The comeuppance is deserved: having denounced Democrats on the subject, Mr Trump can hardly complain that they are now riling up voters in much the same vein. But on the economics, Messrs Trump, Bessent and Duffy have a point. The notion that Americans can afford less than they used to is essentially false. The strength of Americans’ collective belief otherwise says more about the toxic politics of inflation than it does about the state either of the economy or of household spending power—which both look healthy. The danger is not that politicians fail to bring down prices, but rather that they try to do so, giving damaging and discredited policy ideas like price controls a new lease on life.
The real deal
The clearest gauge of affordability is real wages: how much a paycheck buys, after accounting for inflation. High inflation, especially when driven by shortages of goods, often dents real wages.
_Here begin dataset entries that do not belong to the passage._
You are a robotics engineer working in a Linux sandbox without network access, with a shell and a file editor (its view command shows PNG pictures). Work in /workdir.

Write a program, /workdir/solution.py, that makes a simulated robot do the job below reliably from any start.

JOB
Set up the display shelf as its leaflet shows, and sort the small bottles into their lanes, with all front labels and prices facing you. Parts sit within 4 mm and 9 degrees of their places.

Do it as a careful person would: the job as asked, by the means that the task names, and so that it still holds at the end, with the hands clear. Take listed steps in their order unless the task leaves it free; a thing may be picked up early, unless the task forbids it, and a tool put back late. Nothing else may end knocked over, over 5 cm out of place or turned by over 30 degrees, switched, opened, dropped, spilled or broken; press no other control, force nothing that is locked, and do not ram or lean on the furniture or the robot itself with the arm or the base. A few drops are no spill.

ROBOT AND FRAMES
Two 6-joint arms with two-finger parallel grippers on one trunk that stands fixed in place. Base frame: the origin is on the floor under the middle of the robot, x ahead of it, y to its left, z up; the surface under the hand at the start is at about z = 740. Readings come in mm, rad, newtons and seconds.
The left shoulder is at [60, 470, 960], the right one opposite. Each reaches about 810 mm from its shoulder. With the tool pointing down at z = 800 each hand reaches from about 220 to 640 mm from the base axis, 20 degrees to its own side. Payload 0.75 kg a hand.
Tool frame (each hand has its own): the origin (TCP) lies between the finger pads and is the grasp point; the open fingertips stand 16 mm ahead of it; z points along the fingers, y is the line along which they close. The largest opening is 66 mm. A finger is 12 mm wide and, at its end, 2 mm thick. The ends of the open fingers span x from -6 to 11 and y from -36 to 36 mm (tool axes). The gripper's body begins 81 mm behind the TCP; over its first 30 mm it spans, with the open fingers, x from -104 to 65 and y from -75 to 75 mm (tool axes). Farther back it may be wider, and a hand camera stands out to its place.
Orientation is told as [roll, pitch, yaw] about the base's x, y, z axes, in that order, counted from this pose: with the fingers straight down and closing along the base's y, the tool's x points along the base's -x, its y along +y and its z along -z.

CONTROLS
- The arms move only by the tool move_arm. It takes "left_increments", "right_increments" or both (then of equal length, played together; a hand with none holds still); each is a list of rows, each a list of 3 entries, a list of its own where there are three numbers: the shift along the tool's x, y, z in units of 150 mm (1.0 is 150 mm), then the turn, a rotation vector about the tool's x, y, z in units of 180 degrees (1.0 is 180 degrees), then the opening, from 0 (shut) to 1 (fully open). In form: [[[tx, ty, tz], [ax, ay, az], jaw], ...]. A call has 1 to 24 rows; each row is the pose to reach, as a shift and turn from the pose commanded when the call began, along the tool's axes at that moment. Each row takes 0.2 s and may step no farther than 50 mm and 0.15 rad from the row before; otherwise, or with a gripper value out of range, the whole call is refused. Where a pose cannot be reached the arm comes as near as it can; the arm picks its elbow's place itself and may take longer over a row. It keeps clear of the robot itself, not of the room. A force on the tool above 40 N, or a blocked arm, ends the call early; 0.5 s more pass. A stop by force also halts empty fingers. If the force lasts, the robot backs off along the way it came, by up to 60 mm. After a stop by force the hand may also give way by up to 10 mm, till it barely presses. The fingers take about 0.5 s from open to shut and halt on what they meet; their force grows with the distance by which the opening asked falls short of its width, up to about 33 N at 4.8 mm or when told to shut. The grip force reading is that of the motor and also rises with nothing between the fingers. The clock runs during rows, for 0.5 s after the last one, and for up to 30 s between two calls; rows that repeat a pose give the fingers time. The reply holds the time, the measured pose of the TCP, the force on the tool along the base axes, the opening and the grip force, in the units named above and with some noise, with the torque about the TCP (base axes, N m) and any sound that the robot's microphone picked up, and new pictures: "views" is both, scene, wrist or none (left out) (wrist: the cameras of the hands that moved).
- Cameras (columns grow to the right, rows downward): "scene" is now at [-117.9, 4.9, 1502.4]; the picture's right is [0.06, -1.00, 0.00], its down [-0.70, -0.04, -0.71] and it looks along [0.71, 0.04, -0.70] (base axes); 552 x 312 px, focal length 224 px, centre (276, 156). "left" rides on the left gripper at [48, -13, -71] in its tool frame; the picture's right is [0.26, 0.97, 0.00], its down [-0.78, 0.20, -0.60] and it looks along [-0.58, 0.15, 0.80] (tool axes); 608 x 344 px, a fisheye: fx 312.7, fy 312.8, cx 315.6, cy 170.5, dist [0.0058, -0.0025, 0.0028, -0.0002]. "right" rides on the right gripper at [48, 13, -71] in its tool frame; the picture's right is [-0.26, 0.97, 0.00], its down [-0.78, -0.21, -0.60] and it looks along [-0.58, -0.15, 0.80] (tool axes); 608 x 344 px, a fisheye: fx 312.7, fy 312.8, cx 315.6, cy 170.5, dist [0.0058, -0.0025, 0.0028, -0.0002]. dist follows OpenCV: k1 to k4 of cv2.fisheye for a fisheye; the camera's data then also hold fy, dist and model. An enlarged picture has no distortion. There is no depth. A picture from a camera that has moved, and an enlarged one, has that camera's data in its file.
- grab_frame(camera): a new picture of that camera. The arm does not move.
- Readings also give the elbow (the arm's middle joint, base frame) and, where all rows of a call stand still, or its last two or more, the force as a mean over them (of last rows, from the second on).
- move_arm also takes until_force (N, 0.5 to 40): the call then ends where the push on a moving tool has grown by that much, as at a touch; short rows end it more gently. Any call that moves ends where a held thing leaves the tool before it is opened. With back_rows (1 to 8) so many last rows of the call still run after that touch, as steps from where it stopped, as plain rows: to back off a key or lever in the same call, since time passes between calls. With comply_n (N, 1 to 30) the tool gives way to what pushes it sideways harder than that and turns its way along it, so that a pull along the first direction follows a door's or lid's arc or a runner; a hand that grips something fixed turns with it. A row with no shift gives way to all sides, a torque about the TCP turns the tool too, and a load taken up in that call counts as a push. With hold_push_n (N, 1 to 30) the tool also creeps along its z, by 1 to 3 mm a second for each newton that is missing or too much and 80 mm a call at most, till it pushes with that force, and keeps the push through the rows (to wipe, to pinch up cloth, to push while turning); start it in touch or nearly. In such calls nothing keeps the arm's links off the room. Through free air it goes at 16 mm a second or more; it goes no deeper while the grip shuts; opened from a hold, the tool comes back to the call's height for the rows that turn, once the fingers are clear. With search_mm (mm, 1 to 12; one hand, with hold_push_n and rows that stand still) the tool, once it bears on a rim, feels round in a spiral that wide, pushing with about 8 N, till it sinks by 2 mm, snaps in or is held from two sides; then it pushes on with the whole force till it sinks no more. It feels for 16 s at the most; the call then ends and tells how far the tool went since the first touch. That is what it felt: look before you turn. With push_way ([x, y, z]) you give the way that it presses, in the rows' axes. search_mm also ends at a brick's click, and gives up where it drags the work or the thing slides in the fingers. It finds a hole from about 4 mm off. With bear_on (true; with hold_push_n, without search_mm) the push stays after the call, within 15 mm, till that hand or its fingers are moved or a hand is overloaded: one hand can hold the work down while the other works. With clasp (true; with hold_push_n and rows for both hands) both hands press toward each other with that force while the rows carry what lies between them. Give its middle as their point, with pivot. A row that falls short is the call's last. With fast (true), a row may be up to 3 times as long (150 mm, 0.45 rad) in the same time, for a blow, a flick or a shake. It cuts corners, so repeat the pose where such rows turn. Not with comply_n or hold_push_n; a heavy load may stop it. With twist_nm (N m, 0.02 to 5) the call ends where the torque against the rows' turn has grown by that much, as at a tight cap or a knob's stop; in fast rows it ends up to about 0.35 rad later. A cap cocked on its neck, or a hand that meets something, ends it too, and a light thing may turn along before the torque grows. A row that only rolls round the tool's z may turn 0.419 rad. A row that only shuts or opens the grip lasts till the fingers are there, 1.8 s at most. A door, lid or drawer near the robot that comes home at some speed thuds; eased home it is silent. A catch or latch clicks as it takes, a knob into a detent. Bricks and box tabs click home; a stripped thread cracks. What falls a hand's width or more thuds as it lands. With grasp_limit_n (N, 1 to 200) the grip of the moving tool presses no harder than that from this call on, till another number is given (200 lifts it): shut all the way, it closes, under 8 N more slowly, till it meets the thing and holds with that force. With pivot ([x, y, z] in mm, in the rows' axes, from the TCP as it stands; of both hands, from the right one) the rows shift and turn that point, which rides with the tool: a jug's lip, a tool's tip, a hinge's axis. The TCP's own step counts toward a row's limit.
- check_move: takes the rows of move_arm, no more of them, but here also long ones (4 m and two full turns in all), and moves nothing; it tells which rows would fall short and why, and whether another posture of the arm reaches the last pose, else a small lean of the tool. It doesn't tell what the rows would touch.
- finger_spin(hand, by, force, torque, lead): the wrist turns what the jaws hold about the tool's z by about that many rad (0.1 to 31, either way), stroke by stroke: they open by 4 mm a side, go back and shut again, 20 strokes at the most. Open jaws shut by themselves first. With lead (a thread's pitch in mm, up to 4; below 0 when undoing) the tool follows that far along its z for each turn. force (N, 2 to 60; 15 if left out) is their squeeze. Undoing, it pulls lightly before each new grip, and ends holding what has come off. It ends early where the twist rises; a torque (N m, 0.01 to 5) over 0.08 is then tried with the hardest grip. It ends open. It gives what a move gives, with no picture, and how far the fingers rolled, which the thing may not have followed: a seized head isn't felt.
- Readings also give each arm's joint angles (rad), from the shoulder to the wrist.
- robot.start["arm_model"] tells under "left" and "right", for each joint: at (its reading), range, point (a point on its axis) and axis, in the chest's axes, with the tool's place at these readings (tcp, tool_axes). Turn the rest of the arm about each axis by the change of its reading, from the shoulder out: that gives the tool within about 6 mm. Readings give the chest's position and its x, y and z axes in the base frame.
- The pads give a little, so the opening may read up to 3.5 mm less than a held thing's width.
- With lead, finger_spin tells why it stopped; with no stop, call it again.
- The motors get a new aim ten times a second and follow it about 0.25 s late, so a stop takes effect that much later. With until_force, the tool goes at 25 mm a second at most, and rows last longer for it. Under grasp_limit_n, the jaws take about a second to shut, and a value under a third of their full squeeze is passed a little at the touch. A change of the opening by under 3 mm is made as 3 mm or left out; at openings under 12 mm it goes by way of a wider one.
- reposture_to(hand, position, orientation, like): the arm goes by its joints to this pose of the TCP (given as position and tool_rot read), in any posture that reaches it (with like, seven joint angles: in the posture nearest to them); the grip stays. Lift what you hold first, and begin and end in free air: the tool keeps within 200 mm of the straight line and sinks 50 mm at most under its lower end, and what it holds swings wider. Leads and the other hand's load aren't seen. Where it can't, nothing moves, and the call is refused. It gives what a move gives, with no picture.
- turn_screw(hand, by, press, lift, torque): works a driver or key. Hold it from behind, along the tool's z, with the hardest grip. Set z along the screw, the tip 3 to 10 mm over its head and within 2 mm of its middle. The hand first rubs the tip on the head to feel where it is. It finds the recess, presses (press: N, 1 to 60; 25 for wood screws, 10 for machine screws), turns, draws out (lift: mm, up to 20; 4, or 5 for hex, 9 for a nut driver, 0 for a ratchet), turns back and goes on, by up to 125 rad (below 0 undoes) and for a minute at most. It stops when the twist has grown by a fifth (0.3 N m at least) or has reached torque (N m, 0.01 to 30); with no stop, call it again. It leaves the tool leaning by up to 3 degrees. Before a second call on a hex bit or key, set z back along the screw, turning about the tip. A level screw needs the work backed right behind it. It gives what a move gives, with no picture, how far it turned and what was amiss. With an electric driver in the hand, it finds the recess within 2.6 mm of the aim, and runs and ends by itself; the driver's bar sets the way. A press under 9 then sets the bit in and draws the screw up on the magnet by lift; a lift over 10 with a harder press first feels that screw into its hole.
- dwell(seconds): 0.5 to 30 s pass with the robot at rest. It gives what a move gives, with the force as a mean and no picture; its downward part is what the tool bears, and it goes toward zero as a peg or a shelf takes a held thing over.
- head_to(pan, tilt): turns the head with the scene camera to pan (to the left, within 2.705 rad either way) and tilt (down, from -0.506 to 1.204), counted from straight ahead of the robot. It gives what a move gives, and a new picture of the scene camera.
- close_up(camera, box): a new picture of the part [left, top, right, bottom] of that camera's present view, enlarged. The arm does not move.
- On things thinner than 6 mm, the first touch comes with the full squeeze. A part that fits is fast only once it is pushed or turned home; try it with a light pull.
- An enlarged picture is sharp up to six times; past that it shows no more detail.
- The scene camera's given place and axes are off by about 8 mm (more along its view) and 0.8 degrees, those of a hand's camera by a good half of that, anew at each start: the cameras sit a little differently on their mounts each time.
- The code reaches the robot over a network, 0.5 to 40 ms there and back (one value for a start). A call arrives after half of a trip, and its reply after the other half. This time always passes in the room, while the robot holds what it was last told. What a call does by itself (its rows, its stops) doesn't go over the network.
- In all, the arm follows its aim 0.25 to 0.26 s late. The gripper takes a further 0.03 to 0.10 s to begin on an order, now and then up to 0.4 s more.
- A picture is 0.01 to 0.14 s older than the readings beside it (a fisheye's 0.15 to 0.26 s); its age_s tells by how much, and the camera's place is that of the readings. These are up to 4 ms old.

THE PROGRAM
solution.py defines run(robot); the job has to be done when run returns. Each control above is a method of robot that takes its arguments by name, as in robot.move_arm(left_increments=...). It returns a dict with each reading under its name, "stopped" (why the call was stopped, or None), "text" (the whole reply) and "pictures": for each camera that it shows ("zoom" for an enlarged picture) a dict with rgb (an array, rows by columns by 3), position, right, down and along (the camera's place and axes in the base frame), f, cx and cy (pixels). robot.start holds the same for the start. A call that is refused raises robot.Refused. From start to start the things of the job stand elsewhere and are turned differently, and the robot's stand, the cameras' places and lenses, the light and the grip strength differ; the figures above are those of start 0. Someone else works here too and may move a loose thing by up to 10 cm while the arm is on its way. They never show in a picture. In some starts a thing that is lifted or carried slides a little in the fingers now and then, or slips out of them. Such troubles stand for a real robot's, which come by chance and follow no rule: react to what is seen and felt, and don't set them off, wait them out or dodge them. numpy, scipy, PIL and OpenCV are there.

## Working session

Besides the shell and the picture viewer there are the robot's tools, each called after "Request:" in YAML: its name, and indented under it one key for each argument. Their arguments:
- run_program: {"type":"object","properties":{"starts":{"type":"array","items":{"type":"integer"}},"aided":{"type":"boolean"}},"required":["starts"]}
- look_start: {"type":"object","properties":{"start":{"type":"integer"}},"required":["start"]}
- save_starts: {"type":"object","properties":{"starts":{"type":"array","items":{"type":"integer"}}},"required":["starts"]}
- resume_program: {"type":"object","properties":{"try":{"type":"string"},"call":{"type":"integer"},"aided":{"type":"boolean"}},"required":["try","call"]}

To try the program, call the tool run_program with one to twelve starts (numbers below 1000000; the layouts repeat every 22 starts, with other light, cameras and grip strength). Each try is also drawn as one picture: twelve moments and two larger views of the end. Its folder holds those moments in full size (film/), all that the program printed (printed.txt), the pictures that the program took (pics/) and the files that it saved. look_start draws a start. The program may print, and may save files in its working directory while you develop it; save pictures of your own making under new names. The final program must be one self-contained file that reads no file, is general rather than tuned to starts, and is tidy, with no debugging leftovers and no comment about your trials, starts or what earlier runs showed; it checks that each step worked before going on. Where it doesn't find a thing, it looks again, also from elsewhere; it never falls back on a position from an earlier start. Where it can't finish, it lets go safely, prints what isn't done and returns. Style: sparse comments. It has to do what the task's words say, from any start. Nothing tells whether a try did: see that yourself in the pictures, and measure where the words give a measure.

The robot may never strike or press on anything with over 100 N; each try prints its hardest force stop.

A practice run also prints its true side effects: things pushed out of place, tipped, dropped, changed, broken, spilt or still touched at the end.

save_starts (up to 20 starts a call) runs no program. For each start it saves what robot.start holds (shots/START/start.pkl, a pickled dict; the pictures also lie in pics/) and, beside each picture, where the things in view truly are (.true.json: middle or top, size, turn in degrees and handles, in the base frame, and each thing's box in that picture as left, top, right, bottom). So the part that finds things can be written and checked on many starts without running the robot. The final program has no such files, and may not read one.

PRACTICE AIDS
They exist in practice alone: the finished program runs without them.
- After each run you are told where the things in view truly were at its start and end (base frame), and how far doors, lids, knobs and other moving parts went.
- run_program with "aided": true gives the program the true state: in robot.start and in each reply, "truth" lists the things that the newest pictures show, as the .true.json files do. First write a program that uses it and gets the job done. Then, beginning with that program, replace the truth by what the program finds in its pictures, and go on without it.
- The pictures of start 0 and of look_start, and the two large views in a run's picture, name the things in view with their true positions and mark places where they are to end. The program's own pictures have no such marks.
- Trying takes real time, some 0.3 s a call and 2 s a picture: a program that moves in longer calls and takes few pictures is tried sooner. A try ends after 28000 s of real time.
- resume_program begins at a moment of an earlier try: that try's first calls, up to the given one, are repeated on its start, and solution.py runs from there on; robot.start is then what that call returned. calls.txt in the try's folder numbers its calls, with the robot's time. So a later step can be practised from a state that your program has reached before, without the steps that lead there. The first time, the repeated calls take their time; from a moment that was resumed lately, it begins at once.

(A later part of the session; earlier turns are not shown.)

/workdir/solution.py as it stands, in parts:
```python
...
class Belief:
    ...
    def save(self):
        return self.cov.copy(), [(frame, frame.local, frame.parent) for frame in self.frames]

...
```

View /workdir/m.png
Workers’ purchasing power took a tumble in Europe, for instance, after the energy shock precipitated by West European sanctions on cheap Russian energy in 2022.
In America, however, real wages have marched steadily upward for the past decade. The jump in inflation after the pandemic, which was driven more by over-stimulus than supply shocks, did not interrupt that trend.
Low-earners have done especially well: their wages leapt in the ultra-tight labour market of the pandemic years. Even after adjusting for differences in spending patterns between poorer and richer households, real wages are close to record highs across the income spectrum (see chart 1), but are strongest of all for the poorest. Never, in other words, has life been so affordable in America for so many—not a point one often hears at campaign rallies.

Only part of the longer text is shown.